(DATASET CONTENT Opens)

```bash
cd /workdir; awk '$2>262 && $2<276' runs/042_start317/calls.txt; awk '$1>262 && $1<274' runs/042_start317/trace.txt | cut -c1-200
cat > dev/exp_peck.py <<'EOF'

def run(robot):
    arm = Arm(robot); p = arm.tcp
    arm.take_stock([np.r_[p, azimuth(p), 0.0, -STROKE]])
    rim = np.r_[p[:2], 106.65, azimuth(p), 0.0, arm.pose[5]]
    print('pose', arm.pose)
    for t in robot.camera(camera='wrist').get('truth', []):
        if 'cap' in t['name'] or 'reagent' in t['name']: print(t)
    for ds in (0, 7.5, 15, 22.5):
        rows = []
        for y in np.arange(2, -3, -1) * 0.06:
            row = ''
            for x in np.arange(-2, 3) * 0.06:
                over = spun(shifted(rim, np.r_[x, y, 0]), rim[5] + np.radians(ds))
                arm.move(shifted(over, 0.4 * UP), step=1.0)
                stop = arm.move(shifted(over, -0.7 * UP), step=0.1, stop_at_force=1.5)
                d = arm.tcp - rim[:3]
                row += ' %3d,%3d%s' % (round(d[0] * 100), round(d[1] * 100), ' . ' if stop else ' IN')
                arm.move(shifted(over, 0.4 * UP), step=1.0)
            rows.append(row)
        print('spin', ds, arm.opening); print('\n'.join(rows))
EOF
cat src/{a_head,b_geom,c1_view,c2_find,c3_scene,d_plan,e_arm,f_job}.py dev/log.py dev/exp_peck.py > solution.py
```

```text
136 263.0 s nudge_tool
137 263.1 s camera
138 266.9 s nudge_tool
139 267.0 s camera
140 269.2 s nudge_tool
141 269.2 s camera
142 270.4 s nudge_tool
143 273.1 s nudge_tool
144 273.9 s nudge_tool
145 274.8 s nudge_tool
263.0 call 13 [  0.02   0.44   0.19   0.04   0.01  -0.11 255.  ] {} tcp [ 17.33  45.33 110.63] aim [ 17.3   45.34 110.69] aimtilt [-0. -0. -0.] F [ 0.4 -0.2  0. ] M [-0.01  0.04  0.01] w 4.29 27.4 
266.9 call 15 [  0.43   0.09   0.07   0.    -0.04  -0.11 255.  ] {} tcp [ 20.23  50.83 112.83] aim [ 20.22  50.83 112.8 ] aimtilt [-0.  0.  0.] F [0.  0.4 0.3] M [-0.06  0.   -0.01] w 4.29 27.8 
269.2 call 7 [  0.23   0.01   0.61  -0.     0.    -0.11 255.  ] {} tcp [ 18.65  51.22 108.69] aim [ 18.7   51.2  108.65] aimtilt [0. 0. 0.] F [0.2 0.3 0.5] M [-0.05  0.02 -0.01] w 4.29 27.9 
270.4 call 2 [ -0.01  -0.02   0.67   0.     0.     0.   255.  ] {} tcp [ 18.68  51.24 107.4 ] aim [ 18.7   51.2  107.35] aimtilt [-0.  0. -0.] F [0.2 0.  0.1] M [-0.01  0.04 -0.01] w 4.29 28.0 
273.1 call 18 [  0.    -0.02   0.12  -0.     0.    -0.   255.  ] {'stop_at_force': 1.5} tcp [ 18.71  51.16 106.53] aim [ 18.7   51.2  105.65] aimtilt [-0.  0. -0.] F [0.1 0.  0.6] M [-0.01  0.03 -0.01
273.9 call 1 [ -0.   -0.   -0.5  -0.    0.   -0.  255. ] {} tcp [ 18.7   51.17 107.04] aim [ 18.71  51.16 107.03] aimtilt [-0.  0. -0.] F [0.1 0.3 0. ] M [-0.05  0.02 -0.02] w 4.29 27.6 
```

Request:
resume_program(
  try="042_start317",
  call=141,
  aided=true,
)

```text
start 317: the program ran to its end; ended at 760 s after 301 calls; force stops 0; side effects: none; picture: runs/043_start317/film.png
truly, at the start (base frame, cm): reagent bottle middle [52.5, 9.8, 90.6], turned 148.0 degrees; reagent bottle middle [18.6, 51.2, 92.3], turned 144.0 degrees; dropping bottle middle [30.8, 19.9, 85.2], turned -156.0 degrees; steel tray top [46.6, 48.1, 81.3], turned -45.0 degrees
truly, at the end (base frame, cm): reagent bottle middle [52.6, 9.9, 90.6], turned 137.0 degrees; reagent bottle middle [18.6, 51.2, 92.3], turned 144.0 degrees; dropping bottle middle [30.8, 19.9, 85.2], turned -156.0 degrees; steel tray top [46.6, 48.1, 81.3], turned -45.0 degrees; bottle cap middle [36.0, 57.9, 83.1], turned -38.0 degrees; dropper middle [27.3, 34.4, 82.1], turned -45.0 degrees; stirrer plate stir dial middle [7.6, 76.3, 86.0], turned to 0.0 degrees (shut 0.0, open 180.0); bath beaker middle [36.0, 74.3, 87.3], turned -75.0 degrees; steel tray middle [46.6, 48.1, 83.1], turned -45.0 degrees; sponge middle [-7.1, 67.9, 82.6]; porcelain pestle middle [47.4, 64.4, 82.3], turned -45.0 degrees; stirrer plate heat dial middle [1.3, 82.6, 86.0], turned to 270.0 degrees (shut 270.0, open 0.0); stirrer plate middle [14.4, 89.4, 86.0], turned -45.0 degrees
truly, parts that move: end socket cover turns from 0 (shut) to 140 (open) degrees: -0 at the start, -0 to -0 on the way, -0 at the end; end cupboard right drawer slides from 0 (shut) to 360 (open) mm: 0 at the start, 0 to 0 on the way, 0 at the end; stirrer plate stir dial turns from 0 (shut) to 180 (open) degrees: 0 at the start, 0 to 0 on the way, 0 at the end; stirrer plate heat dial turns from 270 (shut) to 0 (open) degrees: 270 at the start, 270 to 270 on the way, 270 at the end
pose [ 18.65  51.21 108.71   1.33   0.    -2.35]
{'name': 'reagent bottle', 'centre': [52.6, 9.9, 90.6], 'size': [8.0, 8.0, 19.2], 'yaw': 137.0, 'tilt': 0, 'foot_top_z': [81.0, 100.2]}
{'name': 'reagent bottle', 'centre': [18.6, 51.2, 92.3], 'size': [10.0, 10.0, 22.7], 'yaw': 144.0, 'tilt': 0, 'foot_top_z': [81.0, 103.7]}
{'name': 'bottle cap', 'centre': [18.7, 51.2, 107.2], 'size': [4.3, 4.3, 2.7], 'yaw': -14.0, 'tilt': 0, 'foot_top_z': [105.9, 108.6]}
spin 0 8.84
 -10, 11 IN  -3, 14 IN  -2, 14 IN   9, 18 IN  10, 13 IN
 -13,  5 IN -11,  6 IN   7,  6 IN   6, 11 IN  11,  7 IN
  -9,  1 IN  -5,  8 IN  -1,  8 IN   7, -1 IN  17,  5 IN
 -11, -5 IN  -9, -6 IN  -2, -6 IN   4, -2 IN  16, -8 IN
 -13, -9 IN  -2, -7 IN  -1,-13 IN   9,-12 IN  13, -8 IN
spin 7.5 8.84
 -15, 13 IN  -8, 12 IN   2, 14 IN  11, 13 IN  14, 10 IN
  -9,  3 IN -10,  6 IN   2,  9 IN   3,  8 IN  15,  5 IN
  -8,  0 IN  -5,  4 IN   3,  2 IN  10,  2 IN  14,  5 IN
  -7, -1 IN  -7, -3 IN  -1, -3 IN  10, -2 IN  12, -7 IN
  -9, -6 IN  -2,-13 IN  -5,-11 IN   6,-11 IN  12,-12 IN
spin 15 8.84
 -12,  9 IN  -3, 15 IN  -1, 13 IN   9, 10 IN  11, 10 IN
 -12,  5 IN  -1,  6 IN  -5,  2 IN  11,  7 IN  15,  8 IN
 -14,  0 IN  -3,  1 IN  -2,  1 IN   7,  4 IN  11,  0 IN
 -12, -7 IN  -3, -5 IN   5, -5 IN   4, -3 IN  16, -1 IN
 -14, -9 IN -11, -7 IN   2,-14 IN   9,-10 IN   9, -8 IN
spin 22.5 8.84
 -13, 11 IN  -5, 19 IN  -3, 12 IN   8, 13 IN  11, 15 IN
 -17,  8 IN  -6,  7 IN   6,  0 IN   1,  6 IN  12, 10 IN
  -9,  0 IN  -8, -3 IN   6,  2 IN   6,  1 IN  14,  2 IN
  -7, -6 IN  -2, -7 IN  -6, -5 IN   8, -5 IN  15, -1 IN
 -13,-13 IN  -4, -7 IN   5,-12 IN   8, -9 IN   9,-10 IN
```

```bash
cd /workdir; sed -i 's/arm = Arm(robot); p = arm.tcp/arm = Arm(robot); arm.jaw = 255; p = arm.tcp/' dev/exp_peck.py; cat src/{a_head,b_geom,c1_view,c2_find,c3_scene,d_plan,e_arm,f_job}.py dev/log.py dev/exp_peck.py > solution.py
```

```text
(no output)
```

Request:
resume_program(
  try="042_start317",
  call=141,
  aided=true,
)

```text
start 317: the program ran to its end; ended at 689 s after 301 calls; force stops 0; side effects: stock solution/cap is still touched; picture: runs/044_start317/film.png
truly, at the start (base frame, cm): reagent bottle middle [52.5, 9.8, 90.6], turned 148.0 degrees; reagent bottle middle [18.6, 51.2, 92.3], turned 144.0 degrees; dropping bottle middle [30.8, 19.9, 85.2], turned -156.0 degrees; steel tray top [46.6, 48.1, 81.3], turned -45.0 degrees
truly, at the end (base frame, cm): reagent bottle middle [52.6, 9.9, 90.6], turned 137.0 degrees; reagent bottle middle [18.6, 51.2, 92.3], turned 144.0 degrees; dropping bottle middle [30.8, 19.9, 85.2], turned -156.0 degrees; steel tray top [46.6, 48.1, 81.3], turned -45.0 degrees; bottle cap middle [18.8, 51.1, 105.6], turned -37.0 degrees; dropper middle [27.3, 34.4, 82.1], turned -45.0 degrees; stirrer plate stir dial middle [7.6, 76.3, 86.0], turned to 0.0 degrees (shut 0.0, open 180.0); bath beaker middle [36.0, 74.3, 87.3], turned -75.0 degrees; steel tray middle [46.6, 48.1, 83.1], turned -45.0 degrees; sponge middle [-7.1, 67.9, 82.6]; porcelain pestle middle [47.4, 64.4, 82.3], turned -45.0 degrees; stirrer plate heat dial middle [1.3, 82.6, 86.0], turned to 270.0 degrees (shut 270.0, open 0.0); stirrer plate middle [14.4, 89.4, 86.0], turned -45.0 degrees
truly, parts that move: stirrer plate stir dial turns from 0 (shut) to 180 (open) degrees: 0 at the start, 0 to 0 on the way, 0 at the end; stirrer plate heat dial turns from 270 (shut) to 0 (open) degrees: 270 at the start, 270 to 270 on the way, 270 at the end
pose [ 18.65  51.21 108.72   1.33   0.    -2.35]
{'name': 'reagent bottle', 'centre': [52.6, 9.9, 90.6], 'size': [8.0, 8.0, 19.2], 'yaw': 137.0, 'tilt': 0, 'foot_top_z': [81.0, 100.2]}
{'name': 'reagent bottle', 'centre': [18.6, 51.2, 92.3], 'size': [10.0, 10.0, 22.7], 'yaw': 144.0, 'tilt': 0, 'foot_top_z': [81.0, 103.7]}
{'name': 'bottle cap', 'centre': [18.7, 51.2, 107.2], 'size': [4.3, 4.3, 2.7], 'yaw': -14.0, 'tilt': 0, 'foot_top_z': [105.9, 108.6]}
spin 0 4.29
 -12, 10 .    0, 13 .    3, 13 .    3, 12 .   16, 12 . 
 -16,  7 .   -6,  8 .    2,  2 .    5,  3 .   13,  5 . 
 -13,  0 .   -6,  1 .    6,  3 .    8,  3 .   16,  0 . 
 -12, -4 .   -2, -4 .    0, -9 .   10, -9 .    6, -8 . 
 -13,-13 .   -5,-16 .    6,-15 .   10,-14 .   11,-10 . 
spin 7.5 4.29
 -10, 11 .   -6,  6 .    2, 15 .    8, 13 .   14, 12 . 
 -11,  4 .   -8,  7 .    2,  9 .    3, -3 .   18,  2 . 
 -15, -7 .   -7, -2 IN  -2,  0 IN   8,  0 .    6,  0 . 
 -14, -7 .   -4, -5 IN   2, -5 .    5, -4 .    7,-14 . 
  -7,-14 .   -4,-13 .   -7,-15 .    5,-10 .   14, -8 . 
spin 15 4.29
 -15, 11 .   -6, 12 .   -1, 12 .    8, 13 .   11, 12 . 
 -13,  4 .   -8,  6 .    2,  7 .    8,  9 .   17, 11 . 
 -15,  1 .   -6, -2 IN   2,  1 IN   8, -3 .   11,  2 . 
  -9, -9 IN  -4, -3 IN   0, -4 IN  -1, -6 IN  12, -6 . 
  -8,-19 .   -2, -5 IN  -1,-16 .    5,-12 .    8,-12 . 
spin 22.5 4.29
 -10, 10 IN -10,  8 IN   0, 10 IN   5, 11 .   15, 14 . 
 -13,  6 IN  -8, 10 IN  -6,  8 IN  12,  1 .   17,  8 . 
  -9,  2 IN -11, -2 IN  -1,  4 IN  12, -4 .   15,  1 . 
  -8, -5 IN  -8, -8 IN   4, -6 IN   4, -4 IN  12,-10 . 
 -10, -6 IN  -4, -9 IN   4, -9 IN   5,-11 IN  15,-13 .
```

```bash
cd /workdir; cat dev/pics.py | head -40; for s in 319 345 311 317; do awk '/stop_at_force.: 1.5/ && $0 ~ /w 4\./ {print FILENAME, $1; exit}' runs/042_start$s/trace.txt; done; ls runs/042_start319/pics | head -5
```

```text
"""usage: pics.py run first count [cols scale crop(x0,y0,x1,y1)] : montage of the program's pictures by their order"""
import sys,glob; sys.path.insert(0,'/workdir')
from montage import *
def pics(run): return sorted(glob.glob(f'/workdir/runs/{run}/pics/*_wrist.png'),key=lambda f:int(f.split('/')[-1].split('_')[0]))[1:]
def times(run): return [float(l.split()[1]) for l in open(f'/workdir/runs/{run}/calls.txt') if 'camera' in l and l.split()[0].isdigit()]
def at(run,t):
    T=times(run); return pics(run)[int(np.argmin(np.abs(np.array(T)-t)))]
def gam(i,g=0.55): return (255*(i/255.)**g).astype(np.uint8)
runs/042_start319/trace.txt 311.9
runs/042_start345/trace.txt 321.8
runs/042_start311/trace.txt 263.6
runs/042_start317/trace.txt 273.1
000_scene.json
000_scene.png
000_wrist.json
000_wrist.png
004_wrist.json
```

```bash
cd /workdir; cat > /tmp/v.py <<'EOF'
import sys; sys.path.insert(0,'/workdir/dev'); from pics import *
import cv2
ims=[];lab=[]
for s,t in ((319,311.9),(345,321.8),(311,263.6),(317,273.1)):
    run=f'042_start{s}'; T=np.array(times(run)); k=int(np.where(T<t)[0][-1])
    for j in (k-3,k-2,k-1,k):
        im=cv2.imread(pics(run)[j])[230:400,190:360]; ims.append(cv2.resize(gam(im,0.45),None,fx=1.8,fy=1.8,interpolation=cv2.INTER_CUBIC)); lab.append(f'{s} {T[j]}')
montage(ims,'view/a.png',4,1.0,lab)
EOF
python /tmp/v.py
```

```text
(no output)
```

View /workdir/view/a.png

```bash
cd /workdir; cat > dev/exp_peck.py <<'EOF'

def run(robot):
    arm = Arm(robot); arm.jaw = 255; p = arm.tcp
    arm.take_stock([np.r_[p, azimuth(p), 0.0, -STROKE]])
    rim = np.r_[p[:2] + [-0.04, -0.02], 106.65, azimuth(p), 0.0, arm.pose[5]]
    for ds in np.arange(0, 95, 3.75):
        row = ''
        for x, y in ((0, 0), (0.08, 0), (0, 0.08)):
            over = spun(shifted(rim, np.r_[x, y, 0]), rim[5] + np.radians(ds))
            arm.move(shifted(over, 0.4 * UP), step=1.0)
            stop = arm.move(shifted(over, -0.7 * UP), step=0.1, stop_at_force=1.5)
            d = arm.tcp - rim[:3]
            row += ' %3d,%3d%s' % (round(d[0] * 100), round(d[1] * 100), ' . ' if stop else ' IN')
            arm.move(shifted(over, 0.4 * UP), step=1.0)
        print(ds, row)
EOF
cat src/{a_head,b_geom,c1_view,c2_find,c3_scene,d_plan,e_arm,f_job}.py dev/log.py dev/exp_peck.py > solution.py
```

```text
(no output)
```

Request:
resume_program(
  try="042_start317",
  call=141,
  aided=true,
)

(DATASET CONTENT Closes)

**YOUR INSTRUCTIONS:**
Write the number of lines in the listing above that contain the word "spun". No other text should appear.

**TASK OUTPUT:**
2